Guwahati, Feb. 4: Just when Dispur thought it had covered all its flanks for the Ulfa-threatened National Games, the militant group added a deadlier dimension to its acts of urban terrorism by using a car bomb in the capital city.
The explosives-laden car was blown to smithereens in front of the city traffic police headquarters at Panbazar around 3.15 am. The timing of the explosion ensured that nobody was killed or wounded.
The red Maruti in which the explosives were planted had been towed away by traffic police from a no-parking zone at Fancy Bazar yesterday.
The car, which bore a Tinsukia registration, was barely recognisable after the blast.
Police said Fancy Bazar could have been Ulfa’s target. “We suspect that the bomb was actually meant to go off at 3.15 pm yesterday. The timer may have been wrongly set,” one of the investigators said.
Senior superintendent of police S.N. Singh said casualties would have been immense had the bomb exploded in front of the nearby Shani Mandir, from where the car was towed away. “Devastating would be an understatement had the time of the explosion been 3.15 pm yesterday.”
Such was the impact of the blast that the steering wheel of the car was found lodged on the roof of a neighbouring three-storeyed building. The explosion also caused cracks on the walls of Mahendra Mohan Choudhury Hospital and snapped electric lines. Some vehicles parked in the area were also damaged.
The blast exposed lapses in the security arrangement when tall claims were being made about beefed-up security for the mega event. Residents complained that the car should have been checked before being parked in a residential area. Assistant sub-inspector Robin Phukan and constable Bhagaban Talukdar of the traffic wing have been placed under suspension on charges of dereliction of duty.
“Police are wary of checking vehicles because some owners have in the past alleged that things have gone missing after being brought to the police station. But now we have to carry out thorough checks,” the SSP said.
“Preliminary investigations are pointing to the involvement of Ulfa’s 28 battalion,” an officer probing the case said.
The original and subsequent owners of the car — Gunakanta Gogoi, Bulbul Gogoi and a middleman, Mrinal Gogoi, have been picked up from Duliajan in Dibrugarh district. Gunakanta, the original owner, had sold the car to Bulbul. Mrinal brokered the sale of the car subsequently, by Bulbul to its present owner Bimal Deuri of Mahadevpur in Arunachal Pradesh. Deuri is now absconding.
Assam director-general of police R.N. Mathur described the outfit’s use of the latest weapon as a “natural progression” in terrorism.

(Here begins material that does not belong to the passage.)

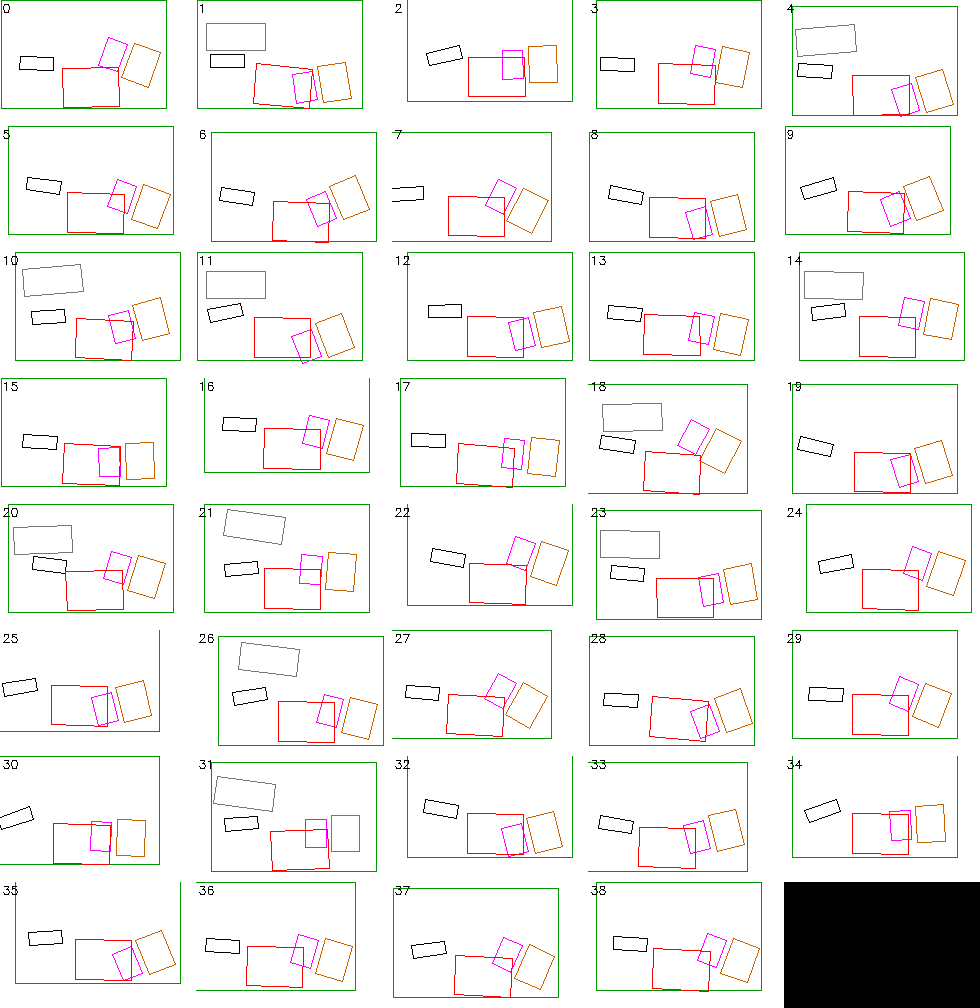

Security analysts feel it could be a human bomb next. “The use of the car bomb shows that Ulfa is desperate to exhibit its strength after the Centre refused to release five of its jailed leaders and may even use human bombs,” an expert said.
In Punjab, too, human bombs were preceded by car bombs.
“The LTTE is reported to have helped Maoist rebels to form human bomb squads for suicide missions and Ulfa has links with both Tamil Tigers and Maoists,” an intelligence source said. “We have reports that members of LTTE and Ulfa even attended a meeting of Maoists from several countries, held under the aegis of the Coordination Committee of Maoist Parties and Organisations of South Asia sometime ago,” he claimed.